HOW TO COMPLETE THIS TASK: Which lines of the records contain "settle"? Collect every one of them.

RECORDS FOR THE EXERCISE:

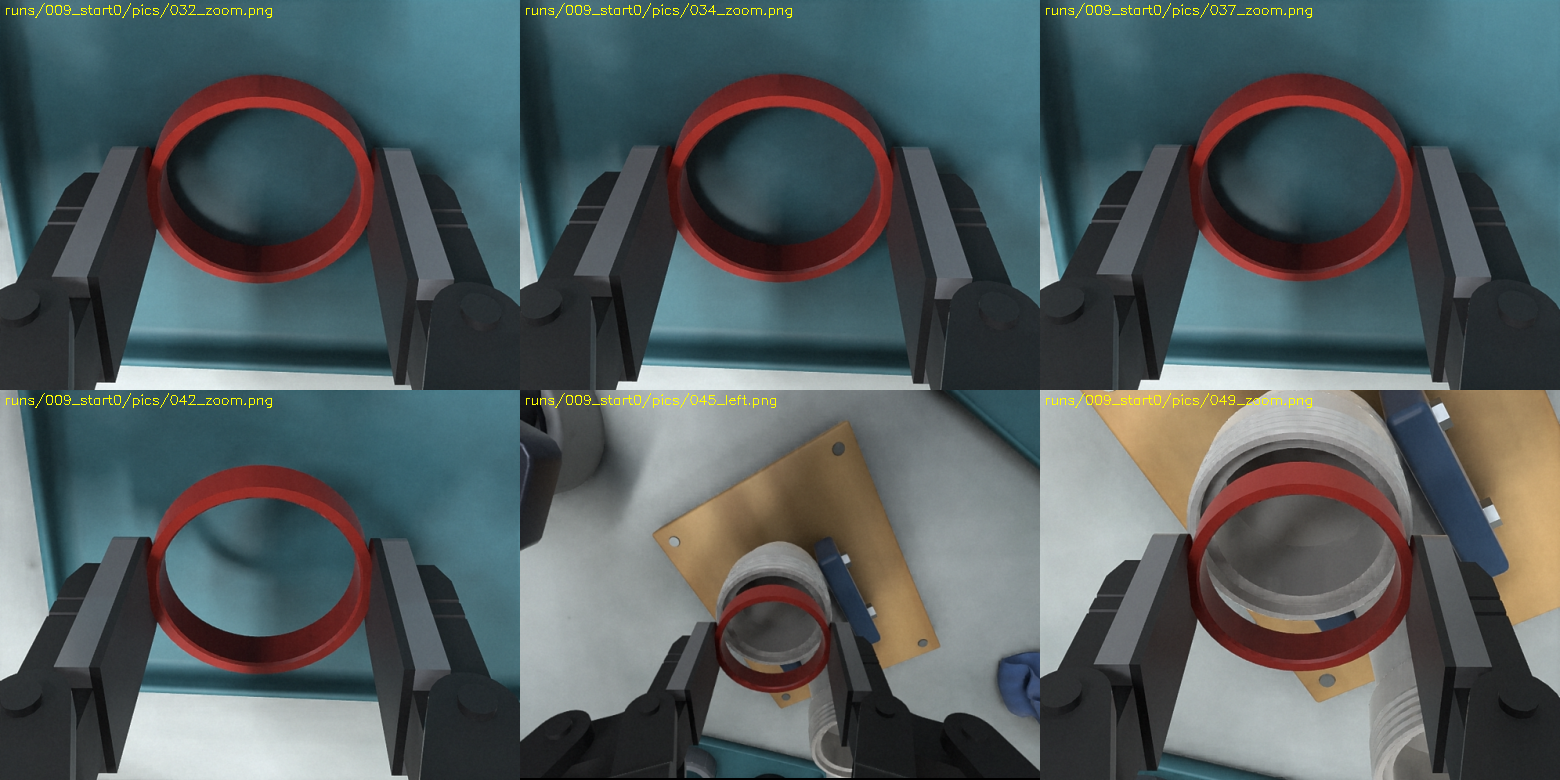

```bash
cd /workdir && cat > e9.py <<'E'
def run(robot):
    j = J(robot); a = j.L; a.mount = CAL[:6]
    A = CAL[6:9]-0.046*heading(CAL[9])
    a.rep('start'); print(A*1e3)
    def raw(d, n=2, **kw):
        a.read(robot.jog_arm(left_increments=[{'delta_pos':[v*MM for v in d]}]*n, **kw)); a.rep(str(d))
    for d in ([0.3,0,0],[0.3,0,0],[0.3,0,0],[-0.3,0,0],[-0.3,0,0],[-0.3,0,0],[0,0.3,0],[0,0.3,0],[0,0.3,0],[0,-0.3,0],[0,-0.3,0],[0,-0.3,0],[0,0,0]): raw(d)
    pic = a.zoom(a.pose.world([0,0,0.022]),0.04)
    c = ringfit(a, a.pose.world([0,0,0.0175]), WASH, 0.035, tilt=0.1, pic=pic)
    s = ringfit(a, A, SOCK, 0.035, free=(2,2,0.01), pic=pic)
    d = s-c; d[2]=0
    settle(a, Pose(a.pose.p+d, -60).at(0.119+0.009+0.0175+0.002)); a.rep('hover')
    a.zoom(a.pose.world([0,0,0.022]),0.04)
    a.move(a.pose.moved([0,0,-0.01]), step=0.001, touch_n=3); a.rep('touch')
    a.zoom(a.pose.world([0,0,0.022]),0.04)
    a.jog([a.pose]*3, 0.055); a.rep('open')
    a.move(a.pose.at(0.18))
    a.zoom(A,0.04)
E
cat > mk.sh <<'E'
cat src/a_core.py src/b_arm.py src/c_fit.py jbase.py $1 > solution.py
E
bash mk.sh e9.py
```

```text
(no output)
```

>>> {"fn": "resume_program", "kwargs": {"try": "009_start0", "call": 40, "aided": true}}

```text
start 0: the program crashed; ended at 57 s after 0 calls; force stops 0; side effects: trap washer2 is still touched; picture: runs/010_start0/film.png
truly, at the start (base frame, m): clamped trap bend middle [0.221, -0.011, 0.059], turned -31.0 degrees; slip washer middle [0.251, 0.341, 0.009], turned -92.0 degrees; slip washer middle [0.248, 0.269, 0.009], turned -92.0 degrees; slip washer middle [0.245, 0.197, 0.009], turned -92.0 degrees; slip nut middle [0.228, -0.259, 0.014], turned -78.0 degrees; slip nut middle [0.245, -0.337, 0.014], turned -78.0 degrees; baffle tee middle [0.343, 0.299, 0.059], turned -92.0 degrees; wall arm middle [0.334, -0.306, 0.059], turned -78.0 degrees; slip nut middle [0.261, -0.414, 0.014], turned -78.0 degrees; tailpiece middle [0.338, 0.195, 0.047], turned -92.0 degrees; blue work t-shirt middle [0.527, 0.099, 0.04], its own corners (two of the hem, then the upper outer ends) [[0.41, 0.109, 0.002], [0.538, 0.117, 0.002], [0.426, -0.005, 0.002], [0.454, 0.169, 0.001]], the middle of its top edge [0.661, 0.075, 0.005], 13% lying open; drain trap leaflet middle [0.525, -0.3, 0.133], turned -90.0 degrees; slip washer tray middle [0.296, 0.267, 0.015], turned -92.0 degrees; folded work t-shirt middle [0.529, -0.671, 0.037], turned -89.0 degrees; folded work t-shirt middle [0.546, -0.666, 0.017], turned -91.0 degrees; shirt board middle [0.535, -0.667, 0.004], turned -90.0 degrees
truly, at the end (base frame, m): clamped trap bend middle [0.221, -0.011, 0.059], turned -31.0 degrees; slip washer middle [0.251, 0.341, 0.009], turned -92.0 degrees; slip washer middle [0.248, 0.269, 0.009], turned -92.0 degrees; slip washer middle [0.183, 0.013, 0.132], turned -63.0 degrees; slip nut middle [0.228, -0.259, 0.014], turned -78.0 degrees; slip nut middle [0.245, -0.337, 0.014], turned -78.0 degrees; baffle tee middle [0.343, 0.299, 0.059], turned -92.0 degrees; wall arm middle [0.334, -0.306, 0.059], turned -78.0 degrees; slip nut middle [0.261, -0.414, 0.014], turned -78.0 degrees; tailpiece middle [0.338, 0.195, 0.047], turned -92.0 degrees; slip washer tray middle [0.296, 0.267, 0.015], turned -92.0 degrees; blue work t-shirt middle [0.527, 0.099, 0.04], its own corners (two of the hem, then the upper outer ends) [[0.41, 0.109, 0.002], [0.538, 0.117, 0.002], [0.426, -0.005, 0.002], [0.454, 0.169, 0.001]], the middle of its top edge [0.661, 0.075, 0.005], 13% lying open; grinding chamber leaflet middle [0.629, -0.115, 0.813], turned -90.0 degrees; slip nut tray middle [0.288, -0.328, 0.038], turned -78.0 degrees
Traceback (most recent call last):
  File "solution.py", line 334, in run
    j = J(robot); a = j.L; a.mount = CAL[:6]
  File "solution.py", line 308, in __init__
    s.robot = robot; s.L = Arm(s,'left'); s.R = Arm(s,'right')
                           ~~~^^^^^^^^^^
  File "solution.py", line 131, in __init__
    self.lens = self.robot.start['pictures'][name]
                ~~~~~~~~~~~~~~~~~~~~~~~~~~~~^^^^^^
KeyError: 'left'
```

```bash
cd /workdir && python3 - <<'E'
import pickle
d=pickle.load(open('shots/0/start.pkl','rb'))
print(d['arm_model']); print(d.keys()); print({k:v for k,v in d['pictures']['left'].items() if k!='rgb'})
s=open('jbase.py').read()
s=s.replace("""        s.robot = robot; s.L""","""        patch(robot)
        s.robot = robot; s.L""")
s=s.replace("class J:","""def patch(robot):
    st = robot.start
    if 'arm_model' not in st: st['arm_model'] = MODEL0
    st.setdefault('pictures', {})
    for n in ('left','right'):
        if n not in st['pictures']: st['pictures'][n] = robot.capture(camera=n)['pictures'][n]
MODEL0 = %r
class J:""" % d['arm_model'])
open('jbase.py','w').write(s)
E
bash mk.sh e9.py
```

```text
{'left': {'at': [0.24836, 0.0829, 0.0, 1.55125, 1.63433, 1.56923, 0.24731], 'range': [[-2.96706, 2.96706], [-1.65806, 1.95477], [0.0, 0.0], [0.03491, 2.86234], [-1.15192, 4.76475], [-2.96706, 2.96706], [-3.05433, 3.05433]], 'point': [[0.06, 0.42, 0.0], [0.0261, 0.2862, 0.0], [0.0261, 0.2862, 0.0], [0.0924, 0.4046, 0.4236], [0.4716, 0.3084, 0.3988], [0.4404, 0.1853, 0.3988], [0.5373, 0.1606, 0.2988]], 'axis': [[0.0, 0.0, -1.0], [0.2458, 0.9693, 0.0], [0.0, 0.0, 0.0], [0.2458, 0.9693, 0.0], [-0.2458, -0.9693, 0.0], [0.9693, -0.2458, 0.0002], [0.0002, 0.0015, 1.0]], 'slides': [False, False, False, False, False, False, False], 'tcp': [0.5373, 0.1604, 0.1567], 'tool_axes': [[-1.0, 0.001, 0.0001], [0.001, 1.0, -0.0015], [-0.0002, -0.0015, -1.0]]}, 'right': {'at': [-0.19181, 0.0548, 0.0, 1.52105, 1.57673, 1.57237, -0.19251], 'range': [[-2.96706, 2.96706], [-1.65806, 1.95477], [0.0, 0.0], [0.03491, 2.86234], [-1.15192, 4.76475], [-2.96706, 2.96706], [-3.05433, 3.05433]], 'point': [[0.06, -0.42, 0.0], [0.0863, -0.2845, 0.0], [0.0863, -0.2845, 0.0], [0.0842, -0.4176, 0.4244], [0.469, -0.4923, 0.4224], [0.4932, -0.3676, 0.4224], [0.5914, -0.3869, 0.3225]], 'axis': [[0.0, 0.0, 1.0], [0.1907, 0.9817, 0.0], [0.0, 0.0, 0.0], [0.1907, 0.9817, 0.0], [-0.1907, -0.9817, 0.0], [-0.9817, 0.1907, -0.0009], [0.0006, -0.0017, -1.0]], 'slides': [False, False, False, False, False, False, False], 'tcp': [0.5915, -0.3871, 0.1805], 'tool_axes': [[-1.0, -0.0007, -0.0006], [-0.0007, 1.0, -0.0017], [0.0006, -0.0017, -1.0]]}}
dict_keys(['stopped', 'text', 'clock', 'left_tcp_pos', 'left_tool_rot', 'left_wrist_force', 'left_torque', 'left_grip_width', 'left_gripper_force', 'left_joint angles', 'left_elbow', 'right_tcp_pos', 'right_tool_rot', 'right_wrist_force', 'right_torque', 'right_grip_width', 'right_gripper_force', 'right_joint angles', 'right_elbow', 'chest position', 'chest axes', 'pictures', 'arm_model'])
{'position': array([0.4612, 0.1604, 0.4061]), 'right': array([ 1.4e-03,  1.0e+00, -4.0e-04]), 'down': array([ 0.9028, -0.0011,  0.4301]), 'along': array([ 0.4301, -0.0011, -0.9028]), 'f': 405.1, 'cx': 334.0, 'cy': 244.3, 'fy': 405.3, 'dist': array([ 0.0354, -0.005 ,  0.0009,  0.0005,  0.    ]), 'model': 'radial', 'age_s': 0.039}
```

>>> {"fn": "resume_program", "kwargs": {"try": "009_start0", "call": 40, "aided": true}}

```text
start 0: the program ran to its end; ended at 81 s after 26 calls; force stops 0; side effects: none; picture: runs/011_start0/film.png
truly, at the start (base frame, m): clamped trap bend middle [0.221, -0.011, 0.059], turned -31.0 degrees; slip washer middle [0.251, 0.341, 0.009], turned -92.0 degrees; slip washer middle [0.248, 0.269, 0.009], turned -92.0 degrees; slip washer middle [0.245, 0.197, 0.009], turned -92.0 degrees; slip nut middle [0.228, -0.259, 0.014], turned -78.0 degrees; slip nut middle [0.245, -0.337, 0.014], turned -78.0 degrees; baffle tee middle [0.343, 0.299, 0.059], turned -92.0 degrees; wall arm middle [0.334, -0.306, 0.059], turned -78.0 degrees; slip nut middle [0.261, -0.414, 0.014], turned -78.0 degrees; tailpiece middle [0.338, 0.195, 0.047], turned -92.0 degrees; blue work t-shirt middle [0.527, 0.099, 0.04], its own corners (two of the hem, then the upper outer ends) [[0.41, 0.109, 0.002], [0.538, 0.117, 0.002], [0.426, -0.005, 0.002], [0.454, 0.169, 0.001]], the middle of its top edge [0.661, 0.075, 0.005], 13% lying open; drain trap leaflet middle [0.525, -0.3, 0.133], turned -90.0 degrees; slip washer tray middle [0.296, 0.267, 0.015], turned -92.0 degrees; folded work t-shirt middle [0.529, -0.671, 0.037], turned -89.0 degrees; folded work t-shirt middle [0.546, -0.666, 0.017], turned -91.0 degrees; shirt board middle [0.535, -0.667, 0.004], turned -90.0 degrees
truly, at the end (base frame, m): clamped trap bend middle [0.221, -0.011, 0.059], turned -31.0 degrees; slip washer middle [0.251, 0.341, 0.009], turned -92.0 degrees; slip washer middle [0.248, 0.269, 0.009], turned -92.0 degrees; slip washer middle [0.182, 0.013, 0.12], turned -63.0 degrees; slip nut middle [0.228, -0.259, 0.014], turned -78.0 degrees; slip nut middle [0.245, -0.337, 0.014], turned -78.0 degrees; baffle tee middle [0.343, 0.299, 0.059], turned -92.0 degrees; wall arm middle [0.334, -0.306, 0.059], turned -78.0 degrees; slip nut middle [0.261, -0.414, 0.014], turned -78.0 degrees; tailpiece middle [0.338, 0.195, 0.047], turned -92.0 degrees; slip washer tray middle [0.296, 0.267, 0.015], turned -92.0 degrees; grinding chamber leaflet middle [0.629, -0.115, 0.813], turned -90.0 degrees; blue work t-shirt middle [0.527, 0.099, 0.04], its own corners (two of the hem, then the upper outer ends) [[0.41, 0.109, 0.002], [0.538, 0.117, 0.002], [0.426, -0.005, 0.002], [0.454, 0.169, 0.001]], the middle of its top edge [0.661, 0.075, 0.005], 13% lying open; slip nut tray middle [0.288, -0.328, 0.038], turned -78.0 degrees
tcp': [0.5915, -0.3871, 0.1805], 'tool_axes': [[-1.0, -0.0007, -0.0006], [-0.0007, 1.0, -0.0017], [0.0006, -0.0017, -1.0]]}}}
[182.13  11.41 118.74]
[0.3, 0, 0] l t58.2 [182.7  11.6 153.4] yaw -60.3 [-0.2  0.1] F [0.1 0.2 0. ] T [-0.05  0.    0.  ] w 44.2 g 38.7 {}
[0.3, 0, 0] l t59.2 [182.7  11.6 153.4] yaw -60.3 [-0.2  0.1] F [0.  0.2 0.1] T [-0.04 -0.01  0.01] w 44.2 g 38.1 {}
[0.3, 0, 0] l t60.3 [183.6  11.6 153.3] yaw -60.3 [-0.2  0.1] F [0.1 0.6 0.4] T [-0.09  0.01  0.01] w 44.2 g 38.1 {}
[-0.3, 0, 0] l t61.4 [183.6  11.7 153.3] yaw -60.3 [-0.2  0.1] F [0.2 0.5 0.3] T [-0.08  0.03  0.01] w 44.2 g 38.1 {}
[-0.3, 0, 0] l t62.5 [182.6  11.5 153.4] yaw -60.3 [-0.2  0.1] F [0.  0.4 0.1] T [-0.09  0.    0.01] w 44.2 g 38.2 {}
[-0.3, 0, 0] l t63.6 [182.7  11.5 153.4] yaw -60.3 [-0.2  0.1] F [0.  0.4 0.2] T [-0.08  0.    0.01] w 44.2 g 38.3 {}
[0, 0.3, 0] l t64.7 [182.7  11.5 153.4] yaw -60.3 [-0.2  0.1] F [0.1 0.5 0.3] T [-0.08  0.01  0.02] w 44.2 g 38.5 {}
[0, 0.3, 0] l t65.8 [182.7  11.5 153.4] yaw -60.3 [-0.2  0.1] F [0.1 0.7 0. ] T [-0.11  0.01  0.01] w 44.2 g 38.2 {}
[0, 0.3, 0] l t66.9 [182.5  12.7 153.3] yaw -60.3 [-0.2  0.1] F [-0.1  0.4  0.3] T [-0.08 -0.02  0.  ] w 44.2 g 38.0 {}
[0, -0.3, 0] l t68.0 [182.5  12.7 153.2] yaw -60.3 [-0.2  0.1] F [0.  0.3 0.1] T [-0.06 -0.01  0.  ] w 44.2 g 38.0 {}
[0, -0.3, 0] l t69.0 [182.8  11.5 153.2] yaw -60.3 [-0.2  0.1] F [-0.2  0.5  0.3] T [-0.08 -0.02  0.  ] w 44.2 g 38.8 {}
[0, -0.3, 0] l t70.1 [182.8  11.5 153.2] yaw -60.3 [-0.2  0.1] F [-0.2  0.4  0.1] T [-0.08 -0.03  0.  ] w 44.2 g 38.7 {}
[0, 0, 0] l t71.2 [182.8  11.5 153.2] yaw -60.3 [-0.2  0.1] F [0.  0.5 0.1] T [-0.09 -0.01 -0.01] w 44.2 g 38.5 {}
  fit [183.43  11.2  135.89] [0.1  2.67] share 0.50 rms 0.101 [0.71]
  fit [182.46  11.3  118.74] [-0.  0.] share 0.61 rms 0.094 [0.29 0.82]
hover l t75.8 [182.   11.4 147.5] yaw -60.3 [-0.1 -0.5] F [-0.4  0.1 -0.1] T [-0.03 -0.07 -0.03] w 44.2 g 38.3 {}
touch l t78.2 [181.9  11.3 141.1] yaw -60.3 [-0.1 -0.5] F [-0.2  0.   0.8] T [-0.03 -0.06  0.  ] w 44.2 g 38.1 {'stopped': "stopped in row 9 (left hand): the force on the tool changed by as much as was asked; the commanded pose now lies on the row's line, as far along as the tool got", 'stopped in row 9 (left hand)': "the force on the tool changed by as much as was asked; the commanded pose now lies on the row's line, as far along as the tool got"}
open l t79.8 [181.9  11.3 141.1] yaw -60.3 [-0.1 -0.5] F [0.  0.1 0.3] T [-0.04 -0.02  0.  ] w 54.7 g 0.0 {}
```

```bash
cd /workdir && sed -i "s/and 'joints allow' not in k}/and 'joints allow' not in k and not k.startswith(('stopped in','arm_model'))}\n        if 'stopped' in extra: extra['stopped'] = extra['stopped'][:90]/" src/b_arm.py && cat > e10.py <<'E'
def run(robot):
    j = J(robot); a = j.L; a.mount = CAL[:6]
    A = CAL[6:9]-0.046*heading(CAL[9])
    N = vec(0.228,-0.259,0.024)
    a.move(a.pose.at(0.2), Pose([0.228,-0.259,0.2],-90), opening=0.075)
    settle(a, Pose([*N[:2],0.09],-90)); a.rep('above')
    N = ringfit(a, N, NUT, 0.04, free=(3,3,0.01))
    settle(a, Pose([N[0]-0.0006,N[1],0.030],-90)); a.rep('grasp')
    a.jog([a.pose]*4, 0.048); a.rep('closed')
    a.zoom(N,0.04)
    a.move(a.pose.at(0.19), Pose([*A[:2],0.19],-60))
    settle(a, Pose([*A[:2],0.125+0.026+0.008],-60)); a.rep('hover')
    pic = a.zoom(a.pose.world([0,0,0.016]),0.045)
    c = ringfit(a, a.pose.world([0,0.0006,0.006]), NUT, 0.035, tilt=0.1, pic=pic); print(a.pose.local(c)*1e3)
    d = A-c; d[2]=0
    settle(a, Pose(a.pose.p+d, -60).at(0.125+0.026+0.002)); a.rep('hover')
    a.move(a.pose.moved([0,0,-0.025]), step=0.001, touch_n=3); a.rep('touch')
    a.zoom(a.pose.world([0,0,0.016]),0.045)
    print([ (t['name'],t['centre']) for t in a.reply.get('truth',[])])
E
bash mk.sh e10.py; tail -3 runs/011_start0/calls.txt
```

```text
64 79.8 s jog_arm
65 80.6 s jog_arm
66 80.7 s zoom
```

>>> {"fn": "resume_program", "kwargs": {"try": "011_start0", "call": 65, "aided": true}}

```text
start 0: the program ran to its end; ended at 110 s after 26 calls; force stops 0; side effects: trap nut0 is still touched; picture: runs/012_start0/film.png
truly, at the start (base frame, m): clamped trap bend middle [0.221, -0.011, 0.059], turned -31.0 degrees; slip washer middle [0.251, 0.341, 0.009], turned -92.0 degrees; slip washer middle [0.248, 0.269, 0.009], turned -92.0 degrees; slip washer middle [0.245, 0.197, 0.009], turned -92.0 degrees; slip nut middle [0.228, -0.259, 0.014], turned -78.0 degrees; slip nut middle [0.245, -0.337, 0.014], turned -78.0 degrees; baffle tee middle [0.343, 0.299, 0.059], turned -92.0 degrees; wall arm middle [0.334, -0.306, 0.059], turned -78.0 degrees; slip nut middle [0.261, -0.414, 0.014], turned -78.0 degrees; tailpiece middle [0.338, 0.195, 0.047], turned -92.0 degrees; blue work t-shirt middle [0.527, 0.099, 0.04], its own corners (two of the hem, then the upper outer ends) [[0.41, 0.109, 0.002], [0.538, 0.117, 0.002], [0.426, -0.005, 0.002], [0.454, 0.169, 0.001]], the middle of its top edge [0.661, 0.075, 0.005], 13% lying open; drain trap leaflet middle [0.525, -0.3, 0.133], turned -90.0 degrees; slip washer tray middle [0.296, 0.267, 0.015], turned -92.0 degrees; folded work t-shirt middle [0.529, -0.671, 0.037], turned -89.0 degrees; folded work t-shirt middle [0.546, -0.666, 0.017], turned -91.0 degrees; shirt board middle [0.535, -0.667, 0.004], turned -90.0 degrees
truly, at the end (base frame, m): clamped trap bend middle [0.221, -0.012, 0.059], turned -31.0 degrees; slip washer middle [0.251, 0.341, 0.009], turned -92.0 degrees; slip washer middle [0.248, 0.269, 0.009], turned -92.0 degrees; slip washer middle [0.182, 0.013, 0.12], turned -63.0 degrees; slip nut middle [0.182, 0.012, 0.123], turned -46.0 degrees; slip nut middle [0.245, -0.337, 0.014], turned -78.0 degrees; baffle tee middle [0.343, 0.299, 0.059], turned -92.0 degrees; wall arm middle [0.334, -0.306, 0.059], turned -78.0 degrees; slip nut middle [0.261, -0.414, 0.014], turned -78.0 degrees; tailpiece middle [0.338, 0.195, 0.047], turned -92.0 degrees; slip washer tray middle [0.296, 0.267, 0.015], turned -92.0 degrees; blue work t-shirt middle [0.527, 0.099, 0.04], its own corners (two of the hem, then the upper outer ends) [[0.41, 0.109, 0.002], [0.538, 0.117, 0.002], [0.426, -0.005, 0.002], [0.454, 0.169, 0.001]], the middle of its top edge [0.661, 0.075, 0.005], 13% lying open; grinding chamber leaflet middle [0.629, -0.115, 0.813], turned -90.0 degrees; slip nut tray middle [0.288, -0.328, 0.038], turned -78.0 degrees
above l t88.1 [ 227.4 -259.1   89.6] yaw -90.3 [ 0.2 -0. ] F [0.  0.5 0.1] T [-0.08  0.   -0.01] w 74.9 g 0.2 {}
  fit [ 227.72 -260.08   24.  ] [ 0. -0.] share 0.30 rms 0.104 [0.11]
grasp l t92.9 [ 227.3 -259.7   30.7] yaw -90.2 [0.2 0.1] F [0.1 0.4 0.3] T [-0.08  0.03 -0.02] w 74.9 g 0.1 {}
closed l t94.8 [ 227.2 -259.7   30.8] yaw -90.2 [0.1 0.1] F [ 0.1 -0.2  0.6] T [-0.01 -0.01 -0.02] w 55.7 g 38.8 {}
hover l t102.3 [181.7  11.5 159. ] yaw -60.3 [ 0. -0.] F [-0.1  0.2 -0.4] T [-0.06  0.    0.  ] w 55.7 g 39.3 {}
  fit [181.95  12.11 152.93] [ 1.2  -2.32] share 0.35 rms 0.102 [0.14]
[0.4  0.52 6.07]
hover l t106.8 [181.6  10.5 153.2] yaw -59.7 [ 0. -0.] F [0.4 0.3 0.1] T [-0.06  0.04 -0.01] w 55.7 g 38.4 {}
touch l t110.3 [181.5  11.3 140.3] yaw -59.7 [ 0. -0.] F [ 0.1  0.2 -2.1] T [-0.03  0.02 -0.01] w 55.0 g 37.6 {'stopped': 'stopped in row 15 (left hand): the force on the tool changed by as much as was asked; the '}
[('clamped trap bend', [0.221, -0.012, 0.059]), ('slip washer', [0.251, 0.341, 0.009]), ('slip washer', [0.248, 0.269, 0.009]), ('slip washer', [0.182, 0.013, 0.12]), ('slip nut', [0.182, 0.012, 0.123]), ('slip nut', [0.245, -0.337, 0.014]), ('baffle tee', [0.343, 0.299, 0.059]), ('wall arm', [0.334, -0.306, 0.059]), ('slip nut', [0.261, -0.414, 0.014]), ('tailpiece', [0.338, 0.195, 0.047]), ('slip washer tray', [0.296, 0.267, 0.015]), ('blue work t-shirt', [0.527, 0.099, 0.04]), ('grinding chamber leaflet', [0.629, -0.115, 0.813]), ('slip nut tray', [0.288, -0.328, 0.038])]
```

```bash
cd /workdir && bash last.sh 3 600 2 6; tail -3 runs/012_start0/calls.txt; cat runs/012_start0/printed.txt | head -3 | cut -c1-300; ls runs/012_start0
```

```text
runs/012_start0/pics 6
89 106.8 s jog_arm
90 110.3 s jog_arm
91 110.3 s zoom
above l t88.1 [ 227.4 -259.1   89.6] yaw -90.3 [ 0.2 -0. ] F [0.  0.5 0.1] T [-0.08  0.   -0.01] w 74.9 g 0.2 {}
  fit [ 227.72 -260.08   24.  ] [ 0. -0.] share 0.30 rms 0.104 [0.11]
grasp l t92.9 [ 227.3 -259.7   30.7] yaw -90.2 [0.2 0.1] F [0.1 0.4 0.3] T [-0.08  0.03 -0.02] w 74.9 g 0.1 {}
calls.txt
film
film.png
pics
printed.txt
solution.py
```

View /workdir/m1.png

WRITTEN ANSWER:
    settle(a, Pose(a.pose.p+d, -60).at(0.119+0.009+0.0175+0.002)); a.rep('hover')
    settle(a, Pose([*N[:2],0.09],-90)); a.rep('above')
    settle(a, Pose([N[0]-0.0006,N[1],0.030],-90)); a.rep('grasp')
    settle(a, Pose([*A[:2],0.125+0.026+0.008],-60)); a.rep('hover')
    settle(a, Pose(a.pose.p+d, -60).at(0.125+0.026+0.002)); a.rep('hover')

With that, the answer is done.